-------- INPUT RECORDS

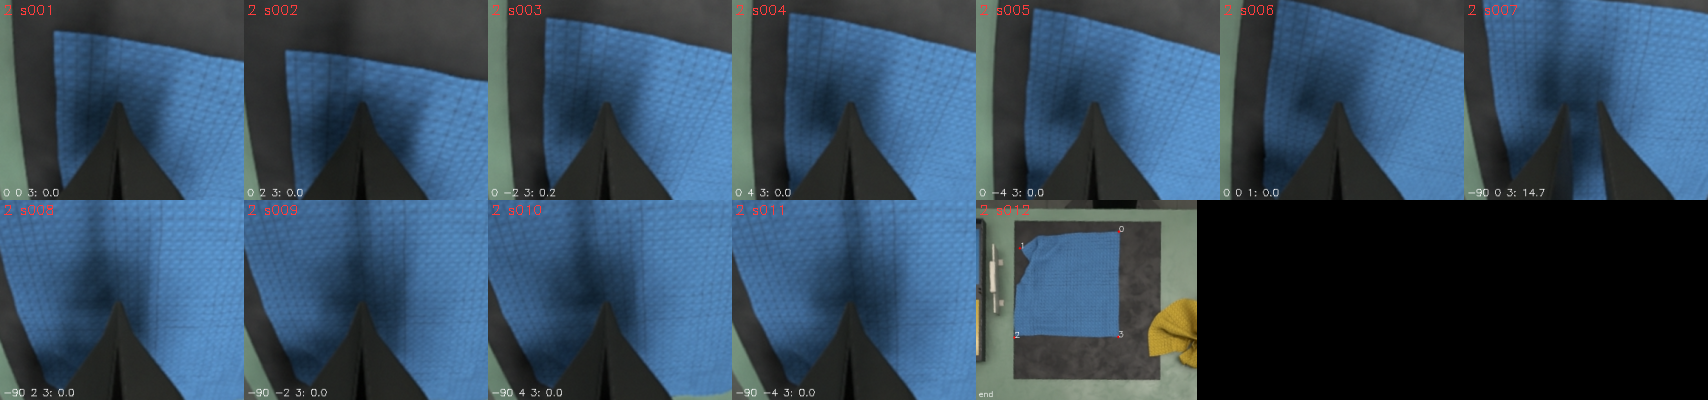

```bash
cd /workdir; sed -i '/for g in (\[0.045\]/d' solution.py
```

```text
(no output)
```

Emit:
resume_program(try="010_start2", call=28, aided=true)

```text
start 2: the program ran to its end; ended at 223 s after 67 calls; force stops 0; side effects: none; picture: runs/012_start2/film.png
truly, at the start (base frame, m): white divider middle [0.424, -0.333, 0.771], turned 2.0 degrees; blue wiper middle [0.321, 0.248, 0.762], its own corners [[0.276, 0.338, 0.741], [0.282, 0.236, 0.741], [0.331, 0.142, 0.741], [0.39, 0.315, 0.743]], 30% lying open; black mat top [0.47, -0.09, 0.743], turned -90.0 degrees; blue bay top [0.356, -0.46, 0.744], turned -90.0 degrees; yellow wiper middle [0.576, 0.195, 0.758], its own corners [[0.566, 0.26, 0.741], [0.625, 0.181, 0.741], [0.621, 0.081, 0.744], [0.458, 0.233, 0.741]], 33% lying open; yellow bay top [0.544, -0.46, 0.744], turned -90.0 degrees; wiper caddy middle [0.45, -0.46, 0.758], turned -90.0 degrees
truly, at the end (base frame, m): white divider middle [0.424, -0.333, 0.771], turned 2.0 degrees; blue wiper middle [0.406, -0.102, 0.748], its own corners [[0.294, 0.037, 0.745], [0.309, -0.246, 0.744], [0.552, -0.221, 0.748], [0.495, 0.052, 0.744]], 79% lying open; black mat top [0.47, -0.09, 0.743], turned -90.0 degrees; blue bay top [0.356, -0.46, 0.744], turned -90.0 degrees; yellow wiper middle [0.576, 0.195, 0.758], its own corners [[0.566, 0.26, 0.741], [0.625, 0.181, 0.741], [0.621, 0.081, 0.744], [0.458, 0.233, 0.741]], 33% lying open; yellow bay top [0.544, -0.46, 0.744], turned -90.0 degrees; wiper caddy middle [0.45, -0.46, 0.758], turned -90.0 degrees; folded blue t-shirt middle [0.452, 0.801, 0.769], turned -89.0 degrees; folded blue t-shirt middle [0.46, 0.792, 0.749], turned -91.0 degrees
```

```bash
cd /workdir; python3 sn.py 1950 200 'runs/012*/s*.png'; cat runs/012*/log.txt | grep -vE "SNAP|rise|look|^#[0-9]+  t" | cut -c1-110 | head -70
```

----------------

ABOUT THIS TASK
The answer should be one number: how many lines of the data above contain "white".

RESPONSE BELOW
2